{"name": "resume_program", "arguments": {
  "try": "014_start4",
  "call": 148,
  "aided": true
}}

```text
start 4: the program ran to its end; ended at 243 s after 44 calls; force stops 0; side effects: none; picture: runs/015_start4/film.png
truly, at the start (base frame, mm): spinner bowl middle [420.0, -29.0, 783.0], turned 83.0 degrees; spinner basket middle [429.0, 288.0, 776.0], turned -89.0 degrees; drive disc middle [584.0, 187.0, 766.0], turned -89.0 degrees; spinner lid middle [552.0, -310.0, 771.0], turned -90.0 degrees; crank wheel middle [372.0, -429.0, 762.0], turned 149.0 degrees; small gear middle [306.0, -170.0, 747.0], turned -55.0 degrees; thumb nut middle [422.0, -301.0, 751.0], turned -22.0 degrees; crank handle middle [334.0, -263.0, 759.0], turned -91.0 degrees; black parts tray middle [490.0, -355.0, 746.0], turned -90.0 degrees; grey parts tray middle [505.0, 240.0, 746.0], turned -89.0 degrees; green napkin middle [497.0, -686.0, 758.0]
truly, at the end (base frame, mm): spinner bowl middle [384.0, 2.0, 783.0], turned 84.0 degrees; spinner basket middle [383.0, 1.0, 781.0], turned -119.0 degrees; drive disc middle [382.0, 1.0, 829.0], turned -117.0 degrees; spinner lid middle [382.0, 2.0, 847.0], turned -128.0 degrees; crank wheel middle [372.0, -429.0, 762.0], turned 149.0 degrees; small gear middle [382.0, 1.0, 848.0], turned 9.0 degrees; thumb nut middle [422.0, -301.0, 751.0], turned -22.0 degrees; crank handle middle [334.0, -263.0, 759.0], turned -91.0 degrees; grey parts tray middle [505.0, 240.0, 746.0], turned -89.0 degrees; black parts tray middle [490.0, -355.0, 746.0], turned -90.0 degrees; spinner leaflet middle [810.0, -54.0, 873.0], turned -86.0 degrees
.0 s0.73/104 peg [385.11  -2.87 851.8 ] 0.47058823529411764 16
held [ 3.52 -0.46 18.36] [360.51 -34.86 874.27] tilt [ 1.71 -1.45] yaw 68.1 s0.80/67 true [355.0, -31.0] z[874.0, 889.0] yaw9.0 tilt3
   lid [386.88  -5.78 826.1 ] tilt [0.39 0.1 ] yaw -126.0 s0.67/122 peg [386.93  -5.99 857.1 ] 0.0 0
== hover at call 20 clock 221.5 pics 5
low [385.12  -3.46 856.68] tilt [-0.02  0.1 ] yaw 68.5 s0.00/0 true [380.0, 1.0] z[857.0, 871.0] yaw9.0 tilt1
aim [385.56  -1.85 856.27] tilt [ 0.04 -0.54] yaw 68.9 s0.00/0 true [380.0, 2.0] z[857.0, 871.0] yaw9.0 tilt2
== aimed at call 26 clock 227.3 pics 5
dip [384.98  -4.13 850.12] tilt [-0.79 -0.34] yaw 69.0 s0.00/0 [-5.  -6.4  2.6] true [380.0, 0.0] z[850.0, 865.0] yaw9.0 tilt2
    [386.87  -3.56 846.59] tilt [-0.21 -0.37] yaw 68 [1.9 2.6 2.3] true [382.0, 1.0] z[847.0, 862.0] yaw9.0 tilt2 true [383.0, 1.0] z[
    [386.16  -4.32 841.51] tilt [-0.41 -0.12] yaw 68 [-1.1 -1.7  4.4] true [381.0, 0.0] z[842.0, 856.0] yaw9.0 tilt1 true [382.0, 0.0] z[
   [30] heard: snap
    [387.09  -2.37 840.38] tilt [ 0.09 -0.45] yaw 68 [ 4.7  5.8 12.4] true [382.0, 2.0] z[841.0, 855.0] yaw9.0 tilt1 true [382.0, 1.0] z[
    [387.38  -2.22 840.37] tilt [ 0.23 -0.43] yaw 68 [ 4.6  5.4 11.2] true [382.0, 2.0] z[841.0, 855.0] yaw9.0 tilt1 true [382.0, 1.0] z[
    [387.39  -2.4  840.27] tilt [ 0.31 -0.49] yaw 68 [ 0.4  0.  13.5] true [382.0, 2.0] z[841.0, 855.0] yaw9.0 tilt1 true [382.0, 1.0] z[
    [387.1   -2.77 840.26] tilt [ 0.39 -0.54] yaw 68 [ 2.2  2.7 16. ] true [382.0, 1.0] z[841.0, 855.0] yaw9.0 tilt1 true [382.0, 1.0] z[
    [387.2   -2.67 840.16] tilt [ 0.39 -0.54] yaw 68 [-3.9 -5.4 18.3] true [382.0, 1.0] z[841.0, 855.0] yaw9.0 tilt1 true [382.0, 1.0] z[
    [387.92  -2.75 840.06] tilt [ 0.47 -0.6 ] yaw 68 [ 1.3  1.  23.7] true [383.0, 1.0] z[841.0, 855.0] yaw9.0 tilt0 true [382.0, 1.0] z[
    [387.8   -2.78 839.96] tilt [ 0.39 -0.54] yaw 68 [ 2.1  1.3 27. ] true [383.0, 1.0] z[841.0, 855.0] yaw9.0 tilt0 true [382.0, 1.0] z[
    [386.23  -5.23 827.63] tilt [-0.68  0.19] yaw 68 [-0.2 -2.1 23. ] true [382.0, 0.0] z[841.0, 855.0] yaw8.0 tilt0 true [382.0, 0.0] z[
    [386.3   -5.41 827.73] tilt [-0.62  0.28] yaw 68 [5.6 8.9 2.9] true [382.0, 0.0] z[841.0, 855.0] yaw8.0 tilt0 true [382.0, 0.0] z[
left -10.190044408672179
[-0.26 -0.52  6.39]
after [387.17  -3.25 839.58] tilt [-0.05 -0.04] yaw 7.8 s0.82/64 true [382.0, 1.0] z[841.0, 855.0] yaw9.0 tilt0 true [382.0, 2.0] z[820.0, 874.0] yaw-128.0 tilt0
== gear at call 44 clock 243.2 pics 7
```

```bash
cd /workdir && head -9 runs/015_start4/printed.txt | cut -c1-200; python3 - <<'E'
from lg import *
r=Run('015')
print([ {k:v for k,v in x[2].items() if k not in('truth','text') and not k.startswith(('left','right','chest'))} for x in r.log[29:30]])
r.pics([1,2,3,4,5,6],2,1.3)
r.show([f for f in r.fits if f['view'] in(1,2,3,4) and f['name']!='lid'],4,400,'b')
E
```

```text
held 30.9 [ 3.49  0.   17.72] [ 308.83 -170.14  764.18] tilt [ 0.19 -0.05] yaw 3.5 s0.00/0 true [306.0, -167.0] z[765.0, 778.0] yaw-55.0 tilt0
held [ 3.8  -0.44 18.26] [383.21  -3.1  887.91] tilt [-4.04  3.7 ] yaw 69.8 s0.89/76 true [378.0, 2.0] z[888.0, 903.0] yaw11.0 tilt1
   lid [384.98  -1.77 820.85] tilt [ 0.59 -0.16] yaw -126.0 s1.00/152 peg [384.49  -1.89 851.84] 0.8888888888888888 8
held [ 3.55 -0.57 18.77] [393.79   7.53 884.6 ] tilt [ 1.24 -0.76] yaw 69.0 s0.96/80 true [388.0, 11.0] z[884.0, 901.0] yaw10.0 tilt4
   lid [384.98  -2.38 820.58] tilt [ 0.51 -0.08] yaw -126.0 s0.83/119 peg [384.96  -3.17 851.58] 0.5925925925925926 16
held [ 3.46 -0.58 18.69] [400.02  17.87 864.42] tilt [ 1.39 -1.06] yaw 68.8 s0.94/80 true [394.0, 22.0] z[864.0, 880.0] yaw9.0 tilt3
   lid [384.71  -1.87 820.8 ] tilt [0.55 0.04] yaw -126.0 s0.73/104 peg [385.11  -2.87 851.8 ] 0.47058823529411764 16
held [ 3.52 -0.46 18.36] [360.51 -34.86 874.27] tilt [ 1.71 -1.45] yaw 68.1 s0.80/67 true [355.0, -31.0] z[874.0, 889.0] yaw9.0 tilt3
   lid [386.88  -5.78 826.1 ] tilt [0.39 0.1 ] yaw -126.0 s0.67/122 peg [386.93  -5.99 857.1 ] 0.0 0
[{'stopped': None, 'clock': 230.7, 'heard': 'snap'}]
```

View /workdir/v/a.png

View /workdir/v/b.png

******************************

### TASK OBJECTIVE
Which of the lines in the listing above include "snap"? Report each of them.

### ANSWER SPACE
   [30] heard: snap
[{'stopped': None, 'clock': 230.7, 'heard': 'snap'}]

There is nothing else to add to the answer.